Christian's jaw dropped. He reached for my stretch mark cream and put a load on his palms, then very carefully helped me sit up. He positioned himself behind me as he began to massage my waist and stomach area. Spreading the cream all around the babies, he brought his lips to my neck and nipped. I let out a moan and leaned into him.

"That's right, baby." Christian growled against my skin.

With intense slowness, Christian let his fingers glide sensually up the sides of my body. Teasing and taunting, he finally made contact with my extremely tender breasts. They had grown since the last time he had seen me naked, something he now appreciated.

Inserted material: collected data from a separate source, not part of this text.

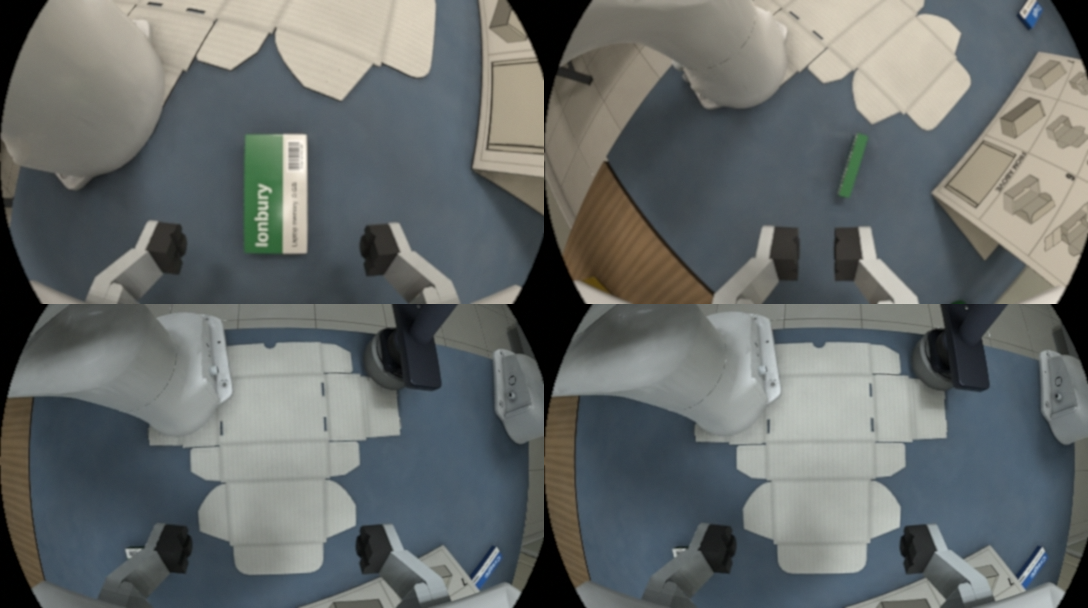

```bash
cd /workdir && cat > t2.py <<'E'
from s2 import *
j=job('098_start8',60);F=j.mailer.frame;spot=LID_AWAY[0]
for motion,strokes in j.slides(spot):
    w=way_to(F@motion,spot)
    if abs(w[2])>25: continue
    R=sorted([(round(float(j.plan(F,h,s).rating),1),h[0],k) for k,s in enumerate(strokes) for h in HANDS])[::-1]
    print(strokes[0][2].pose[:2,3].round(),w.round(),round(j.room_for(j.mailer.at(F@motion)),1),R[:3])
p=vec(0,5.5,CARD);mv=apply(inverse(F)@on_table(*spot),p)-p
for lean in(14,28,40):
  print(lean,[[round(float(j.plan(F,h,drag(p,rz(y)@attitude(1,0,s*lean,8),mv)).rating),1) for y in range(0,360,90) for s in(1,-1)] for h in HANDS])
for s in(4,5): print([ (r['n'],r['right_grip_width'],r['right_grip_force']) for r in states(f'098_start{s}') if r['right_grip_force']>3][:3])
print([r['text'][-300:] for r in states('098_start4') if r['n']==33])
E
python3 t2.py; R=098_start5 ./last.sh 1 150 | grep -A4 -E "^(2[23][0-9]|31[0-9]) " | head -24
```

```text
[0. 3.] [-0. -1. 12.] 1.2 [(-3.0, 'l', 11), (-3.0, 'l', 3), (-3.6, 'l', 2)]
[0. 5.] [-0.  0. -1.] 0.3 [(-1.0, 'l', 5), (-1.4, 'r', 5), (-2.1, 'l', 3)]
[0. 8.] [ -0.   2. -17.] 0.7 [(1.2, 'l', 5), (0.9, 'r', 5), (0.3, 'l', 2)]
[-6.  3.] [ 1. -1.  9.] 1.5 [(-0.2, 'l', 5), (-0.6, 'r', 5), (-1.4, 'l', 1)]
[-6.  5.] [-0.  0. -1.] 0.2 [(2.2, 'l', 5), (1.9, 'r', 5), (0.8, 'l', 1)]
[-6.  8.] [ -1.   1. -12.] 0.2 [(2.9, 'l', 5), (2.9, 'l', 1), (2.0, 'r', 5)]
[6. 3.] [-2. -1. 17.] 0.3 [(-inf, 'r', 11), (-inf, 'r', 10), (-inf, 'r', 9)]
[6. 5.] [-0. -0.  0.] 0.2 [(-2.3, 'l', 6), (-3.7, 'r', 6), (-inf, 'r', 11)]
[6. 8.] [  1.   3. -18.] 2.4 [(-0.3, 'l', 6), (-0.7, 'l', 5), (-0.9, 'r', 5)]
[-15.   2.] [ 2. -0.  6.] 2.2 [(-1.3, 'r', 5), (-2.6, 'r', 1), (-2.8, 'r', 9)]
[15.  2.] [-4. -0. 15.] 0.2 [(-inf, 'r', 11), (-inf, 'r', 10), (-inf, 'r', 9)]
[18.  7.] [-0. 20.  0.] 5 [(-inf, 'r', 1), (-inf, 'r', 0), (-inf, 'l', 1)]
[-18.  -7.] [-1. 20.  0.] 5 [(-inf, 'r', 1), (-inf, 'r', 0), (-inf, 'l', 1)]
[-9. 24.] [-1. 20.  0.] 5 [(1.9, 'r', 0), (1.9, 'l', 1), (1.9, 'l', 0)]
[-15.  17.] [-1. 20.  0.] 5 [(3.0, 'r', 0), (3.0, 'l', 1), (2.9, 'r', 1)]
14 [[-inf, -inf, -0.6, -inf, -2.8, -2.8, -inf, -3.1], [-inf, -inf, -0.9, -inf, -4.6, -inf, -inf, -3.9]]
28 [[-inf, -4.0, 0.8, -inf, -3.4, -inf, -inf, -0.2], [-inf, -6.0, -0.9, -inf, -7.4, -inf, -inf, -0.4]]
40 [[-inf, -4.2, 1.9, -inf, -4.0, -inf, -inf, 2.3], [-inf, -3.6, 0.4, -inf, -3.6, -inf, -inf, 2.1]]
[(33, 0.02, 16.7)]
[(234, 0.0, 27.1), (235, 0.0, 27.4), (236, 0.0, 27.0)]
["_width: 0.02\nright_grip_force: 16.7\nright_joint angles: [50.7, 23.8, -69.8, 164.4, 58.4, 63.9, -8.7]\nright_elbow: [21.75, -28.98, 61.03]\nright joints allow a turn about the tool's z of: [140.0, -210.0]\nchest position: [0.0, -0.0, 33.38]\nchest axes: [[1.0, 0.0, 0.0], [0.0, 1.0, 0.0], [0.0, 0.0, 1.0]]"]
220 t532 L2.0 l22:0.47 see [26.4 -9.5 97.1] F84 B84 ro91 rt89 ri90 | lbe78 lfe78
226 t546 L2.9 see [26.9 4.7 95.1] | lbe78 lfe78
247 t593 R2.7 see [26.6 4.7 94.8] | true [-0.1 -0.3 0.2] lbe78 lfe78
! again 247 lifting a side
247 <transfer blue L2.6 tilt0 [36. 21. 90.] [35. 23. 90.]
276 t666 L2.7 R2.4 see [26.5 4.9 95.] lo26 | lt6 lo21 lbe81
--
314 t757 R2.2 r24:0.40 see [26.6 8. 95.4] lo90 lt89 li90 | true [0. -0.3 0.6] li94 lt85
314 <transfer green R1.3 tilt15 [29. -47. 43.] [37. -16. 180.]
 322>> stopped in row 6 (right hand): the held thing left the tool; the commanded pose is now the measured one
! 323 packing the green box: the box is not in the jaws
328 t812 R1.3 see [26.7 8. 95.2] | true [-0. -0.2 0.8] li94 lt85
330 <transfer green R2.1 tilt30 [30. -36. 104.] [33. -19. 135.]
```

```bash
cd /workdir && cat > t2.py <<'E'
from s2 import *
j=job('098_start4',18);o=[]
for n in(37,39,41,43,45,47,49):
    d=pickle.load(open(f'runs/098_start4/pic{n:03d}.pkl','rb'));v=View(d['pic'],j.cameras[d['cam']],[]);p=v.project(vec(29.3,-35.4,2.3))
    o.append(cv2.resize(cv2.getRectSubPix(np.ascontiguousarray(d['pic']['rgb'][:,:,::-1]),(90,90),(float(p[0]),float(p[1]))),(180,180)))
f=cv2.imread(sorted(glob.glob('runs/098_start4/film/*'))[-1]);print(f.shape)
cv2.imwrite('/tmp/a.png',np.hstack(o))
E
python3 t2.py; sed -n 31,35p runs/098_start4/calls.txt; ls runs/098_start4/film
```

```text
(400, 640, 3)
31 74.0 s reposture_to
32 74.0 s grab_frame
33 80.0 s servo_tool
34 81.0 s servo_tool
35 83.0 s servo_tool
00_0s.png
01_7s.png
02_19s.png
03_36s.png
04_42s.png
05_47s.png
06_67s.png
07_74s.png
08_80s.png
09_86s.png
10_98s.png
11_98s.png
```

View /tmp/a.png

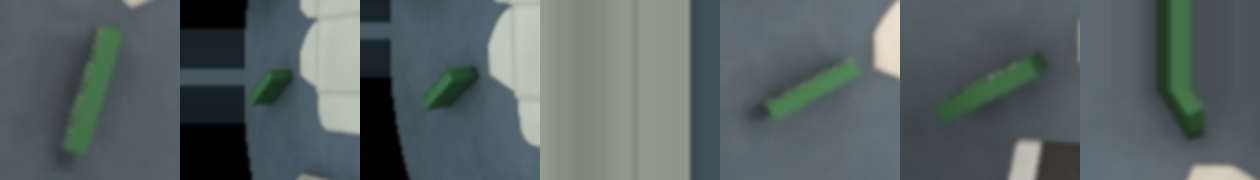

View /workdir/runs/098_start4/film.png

His moisturized fingers massaged my breasts and I groaned, lost in the pleasure.

"Christian..."

He knew exactly what I wanted, brushing his fingertips against my nipples. The moisture in between my thighs became unbearable and I lifted my arms backwards to hold Christian's face, gripping his hair as he squeezed my nipples. First the left, then the right, then both... Then.. "Aaaahhhh." I let myself go and slunk against his perfectly sculpted bare chest. "I love you, Christian."

"As I love you, Ana." Christian chimed back with a chuckle.

"Why didn't you do this before? Instead of swearing me to complete physical purity for a month!" I pouted angrily, turning around so I could face him.

Christian smiled, "I didn't want to awaken any... Sexual desire within you. I didn't expect you to have a sex drive during pregnancy, Google said so."

"Damn Google." I cursed under my breath. "No sex though?"

Christian shook his head.

"Then how do we satisfy you?" I teased, licking my lips as I stared at his hard on. "Lean back, will you?" I was about to show him just how much of a sex goddess I was in the moment.